1) Tool Description
Dstat is a tool for replacing Vmstat,iostat Netstat,nfsstat and Ifstat commands, and is an all-purpose system Information statistic tool. Compared with Sysstat, Dstat has a color interface, which is easy to observe when manually observing performance conditions; and Dstat support instant refresh, such as input Dstat 3, which is collected every three seconds, but the latest data will be refreshed every second. As with Sysstat, Dstat can also collect the specified performance resources.
2) Software Installation
The code is as follows:
# cd/tmp
# RZ
# RPM-UVH dstat-0.6.7-1.el*.rf.noarch.rpm
# which Dstat
/usr/bin/dstat
Or the Ubuntu (Debian system):
The code is as follows:
$ apt-get Install Dstat
3) dstat option
-c 0,3,total include Cpu0, CPU3 and Total
-D,-disk display disk condition
-D Total,hda include HDA and total
-G,-page enable page stats
-I,-int enable interrupt stats
-I 5,eth2 include int5 and interrupt used by eth2
-L,-load enable load stats
-M,-mem display memory condition
-N,-net Display network condition
-N eth1,total can specify a network interface
-P,-proc enable process stats
-S,-swap show swap situation
-S swap1,total can specify multiple swap
-T,-time enable time counter
-Y,-sys enable system stats
-IPC reports the use of IPC message queues and semaphores
-lock Enable lock Stats
-raw Enable raw Stats
-TCP Enable TCP Stats
-UDP Enable UDP stats
-unix Enable UNIX Stats
-M STAT1,STAT2 Enable external stats
-mods STAT1,STAT2
-A,-all using-cdngy The default is this display
-F,-full using-C,-D,-I,-n and-s Display
-V,-vmstat using-pmgdsc-d display
-integer Show integer values
-nocolor Disable Colors (implies-noupdate)
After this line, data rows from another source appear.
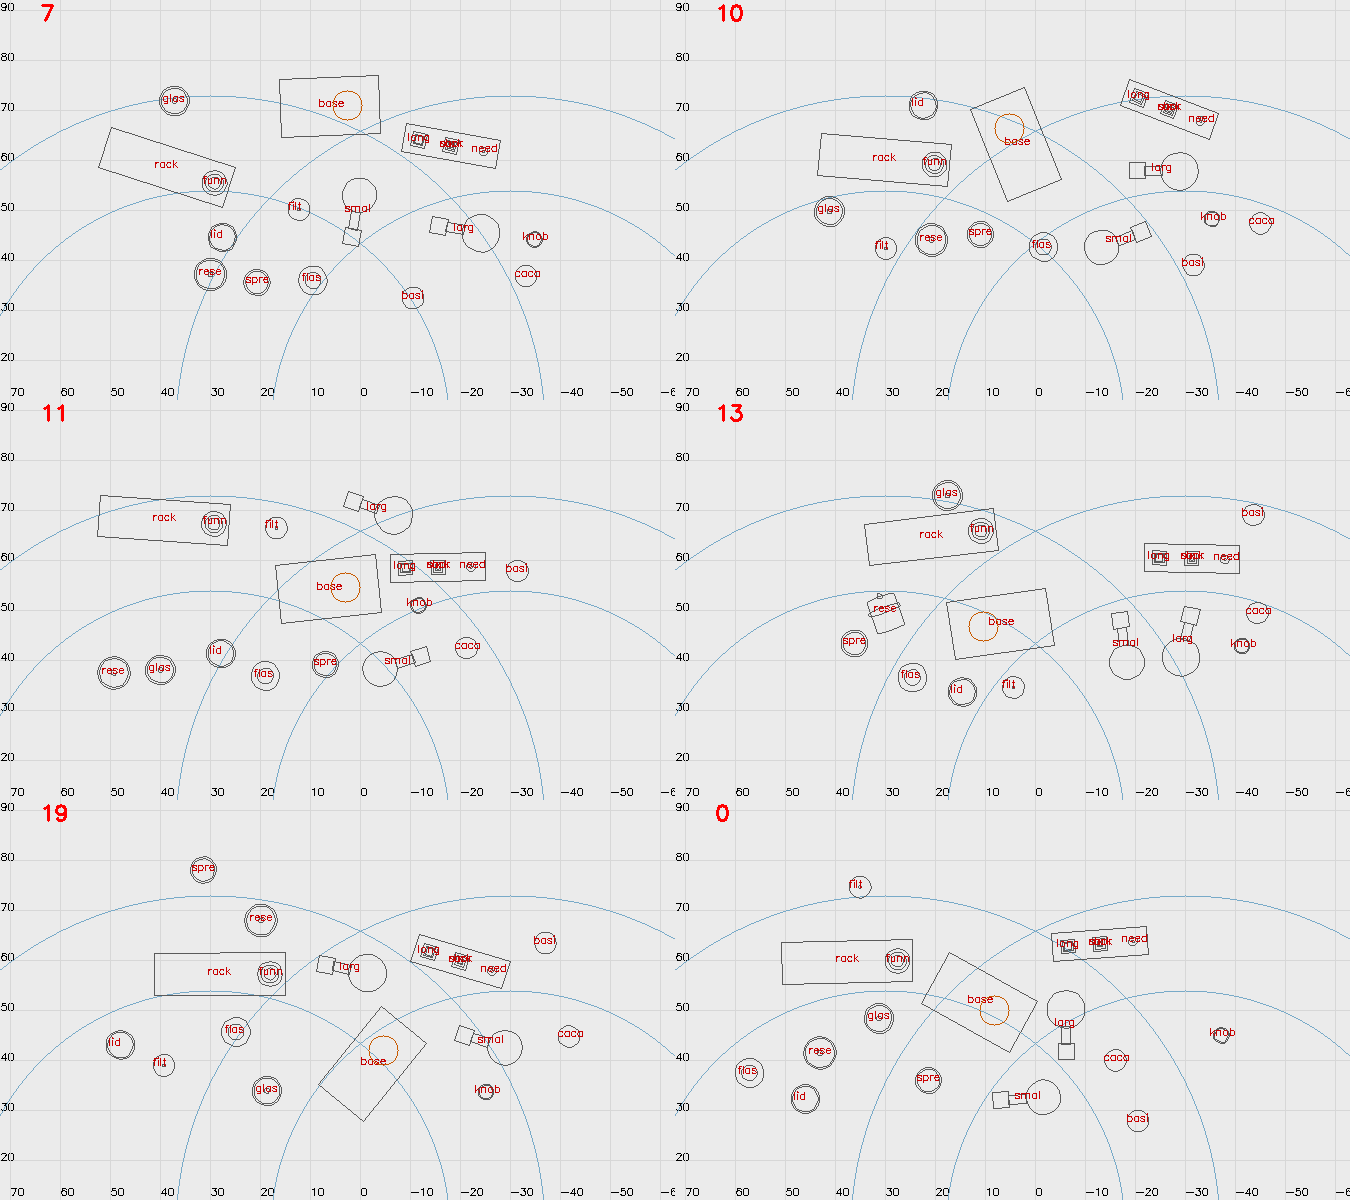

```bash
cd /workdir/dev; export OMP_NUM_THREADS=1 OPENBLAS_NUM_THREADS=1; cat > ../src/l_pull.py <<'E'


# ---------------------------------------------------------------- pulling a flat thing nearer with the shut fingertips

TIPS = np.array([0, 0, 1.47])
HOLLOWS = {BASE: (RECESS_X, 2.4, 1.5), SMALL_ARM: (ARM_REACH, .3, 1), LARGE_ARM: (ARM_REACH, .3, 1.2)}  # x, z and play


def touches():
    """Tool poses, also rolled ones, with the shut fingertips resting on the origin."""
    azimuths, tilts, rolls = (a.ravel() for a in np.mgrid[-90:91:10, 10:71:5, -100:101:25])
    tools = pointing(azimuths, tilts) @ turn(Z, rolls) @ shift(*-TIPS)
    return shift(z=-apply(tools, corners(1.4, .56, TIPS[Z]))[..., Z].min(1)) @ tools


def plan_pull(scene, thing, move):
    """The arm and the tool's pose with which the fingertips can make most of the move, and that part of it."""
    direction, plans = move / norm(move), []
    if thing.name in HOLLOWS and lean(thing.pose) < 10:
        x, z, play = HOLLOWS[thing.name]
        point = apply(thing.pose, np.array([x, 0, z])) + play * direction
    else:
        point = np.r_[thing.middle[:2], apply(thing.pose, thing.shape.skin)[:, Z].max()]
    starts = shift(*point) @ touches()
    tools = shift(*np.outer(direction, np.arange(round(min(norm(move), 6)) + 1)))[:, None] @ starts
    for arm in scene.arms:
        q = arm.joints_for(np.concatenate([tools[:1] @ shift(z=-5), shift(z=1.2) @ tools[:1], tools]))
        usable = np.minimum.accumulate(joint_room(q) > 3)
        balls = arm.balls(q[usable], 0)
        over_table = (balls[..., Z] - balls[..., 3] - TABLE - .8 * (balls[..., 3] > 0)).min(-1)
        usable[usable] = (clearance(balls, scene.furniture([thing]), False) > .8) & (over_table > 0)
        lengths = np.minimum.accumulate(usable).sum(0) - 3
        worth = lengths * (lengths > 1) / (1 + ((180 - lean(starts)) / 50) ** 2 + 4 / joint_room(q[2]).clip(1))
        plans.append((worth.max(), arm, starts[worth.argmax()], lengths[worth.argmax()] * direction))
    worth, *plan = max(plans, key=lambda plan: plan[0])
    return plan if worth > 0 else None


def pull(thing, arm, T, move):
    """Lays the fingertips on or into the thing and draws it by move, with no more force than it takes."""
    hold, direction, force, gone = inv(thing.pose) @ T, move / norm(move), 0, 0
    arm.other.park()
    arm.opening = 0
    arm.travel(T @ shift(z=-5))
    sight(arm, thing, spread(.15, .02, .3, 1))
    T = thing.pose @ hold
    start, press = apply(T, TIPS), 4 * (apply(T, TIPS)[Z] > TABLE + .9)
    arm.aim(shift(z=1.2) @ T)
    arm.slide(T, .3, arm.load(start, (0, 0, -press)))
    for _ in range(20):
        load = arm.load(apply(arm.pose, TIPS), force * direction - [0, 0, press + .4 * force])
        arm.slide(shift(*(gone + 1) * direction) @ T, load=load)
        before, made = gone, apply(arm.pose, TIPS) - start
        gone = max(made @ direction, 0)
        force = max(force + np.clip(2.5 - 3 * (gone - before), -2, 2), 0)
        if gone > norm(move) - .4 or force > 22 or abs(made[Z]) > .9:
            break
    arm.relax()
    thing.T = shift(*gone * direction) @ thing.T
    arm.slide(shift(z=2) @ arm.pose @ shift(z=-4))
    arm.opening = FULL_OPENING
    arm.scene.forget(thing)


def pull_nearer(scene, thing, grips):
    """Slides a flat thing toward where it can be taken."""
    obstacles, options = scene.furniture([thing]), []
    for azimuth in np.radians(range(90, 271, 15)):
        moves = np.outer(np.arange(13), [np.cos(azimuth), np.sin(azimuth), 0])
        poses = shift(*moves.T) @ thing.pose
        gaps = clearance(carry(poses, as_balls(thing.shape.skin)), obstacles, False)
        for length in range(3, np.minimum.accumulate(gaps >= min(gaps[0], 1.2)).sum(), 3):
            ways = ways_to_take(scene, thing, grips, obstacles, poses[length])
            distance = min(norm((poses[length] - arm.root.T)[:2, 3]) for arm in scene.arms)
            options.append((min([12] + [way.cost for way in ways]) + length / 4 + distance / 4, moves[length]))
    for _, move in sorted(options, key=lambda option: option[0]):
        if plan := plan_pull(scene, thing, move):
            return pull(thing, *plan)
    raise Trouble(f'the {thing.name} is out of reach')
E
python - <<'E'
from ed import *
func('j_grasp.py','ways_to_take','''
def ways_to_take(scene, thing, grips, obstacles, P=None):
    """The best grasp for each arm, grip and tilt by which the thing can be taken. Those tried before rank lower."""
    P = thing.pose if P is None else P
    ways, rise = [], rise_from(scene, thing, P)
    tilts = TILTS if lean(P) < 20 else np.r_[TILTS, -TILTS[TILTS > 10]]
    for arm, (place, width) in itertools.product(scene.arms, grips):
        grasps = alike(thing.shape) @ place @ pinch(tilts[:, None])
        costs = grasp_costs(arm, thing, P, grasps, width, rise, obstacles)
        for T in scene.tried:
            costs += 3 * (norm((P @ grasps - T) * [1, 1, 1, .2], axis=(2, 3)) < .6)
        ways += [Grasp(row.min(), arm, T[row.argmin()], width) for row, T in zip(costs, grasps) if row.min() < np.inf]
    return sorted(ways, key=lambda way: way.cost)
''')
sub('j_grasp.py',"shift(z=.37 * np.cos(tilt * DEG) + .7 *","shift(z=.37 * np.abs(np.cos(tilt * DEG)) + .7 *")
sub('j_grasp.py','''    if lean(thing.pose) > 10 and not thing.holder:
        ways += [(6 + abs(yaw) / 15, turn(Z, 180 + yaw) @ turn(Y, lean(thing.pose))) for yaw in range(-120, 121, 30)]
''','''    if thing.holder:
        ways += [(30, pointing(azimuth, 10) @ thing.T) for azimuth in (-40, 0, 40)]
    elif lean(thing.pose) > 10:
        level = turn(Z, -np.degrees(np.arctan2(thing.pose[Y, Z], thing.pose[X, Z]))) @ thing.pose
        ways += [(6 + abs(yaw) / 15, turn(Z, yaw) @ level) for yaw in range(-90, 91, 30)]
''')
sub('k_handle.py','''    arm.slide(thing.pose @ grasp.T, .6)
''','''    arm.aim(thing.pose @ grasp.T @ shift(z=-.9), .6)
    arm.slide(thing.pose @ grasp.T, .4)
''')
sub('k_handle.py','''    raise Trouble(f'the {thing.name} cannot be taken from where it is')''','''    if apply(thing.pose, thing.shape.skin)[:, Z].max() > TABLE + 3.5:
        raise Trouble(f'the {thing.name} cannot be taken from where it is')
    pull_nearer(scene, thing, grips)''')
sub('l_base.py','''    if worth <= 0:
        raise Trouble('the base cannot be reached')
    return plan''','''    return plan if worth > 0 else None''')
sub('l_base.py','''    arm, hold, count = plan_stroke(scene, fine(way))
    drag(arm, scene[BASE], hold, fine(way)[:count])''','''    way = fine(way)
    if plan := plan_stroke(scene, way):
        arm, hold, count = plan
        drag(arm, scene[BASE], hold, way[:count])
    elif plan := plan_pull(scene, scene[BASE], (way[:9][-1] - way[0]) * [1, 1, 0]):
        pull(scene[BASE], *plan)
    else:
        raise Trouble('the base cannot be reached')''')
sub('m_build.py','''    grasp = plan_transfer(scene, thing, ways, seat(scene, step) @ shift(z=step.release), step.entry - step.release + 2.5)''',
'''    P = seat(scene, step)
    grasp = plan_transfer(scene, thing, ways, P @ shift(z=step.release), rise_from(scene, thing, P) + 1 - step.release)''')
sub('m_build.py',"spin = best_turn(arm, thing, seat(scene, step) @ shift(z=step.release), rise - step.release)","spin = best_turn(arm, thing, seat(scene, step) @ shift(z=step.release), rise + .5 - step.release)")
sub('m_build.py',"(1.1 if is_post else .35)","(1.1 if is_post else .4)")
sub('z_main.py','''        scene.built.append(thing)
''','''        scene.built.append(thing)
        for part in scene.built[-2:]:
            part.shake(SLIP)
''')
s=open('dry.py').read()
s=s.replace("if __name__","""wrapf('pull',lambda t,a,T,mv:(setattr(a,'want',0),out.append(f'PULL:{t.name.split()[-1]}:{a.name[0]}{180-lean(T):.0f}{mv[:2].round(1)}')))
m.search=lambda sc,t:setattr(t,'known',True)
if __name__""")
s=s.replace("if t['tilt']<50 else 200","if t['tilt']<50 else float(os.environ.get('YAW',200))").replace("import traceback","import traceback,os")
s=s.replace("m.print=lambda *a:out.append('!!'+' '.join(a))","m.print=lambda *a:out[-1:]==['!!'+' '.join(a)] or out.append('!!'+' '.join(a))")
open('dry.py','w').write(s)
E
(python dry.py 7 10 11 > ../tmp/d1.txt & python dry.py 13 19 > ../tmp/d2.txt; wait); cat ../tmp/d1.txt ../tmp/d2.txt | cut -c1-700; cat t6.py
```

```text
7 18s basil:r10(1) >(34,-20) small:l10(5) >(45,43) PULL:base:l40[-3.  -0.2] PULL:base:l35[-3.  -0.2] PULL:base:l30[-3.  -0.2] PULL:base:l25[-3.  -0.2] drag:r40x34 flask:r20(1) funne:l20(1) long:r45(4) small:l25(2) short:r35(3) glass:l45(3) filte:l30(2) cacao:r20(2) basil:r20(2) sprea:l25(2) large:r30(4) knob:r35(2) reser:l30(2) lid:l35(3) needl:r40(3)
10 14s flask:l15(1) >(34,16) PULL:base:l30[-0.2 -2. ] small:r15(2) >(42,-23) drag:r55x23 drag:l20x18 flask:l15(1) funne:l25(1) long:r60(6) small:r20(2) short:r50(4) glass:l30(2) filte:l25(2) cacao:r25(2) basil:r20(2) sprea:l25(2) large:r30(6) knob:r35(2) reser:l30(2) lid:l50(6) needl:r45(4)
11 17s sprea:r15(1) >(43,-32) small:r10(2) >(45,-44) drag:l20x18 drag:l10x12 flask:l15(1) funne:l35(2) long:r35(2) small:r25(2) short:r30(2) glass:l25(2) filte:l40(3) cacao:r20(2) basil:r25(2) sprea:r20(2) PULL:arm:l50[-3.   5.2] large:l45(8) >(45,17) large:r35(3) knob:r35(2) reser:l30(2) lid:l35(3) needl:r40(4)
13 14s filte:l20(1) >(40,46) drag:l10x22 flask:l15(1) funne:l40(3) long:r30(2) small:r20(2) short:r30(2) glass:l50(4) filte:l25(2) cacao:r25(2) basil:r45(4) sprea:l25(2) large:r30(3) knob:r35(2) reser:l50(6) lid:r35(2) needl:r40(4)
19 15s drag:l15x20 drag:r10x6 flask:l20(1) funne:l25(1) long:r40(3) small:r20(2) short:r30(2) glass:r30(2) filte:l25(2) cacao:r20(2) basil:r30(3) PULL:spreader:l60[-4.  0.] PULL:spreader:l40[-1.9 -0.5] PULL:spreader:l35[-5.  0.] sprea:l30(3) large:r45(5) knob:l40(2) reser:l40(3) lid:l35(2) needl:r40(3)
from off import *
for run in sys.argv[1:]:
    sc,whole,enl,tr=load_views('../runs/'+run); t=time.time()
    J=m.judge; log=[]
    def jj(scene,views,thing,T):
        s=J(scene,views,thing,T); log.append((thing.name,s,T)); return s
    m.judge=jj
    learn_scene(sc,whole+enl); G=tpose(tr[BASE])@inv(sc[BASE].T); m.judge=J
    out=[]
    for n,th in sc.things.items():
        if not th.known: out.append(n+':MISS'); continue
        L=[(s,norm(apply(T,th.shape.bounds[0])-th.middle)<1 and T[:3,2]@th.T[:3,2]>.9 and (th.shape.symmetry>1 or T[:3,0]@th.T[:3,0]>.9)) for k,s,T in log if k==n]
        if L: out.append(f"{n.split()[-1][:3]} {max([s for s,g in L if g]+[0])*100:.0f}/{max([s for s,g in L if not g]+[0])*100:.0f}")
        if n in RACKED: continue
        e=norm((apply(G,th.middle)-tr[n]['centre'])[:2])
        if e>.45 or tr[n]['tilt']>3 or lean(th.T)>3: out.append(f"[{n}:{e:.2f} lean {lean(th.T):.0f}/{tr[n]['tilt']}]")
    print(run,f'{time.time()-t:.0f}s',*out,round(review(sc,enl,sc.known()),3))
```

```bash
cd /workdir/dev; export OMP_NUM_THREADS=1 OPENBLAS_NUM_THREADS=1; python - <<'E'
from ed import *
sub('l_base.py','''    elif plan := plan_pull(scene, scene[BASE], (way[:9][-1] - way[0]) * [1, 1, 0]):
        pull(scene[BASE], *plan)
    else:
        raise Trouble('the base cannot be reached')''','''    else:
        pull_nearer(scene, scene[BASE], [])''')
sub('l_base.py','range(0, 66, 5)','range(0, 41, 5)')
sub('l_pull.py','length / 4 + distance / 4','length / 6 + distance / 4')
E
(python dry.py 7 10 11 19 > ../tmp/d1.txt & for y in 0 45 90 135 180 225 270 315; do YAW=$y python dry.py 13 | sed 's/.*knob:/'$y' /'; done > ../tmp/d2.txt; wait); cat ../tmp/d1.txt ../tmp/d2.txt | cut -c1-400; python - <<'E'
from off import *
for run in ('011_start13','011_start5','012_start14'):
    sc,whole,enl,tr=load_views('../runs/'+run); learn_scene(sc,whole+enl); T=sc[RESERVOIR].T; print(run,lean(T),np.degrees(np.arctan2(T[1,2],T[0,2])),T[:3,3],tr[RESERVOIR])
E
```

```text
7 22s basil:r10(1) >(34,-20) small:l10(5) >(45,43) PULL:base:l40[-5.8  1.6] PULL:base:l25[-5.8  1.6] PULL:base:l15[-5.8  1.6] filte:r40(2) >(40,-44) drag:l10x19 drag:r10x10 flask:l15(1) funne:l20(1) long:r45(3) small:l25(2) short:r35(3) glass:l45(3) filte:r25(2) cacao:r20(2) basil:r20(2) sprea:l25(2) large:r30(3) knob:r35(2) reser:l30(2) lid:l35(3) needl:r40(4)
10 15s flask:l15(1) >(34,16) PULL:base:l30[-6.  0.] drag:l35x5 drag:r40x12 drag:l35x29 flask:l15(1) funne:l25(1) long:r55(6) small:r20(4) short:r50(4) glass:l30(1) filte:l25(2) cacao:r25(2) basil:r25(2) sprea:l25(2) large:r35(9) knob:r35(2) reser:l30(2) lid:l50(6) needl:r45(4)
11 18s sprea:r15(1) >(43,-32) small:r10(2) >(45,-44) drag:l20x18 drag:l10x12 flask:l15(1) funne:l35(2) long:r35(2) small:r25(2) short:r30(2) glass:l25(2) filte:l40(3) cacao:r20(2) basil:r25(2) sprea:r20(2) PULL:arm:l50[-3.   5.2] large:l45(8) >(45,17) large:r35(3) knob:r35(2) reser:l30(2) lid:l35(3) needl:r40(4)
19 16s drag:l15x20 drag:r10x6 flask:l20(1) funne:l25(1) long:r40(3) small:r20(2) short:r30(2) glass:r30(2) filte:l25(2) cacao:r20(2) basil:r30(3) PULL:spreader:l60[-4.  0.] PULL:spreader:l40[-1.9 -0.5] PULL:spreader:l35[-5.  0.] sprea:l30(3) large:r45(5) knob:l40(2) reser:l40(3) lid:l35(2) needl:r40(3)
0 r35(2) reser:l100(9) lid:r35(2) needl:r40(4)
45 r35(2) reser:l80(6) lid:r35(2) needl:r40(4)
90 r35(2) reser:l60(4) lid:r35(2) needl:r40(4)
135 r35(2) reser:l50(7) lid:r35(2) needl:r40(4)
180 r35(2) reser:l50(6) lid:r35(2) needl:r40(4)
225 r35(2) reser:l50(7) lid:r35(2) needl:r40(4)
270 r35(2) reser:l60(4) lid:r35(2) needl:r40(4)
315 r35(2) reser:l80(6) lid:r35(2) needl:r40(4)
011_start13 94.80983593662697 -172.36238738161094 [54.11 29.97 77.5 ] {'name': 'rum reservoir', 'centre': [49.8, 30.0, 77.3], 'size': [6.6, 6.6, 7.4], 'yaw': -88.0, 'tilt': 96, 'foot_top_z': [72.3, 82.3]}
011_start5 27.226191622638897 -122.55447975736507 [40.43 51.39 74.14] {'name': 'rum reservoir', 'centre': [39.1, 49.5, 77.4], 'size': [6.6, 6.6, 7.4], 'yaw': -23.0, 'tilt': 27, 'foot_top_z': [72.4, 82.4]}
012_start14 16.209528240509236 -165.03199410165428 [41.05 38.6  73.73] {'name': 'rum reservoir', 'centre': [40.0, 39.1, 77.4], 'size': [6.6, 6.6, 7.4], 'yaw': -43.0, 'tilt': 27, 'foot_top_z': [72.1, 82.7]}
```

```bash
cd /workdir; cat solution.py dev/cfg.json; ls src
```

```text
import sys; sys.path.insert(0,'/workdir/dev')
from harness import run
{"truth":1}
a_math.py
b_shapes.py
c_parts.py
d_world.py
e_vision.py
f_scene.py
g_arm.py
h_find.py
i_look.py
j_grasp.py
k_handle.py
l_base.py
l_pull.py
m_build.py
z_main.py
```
-noheaders is not displayed once the header is displayed, and is useful when writing files with redirection
-noupdate Disable Intermediate Updates
-output file is written to the CVS files
This software is similar to Vmstat, but it seems to be less vmstat than the IO part, Dstat only shows the throughput of the disk rather than the load, dstat and almost all monitoring software, You can only monitor the entire system and not analyze a process or a program in depth. The arguments I use often are dstat-cdlmnpsy, alias links aliases dstat= ' Dstat-cdlmnpsy '
4) Common usage
View detailed information about the CPU, hard disk, and network.
The code is as follows:
$dstat
View detailed information about the CPU, hard disk, and network.
-C CPU
The code is as follows:
$ dstat-c
-D Disk
The code is as follows:
$ dstat-d
Displays detailed information about the CPU, disk, and so on.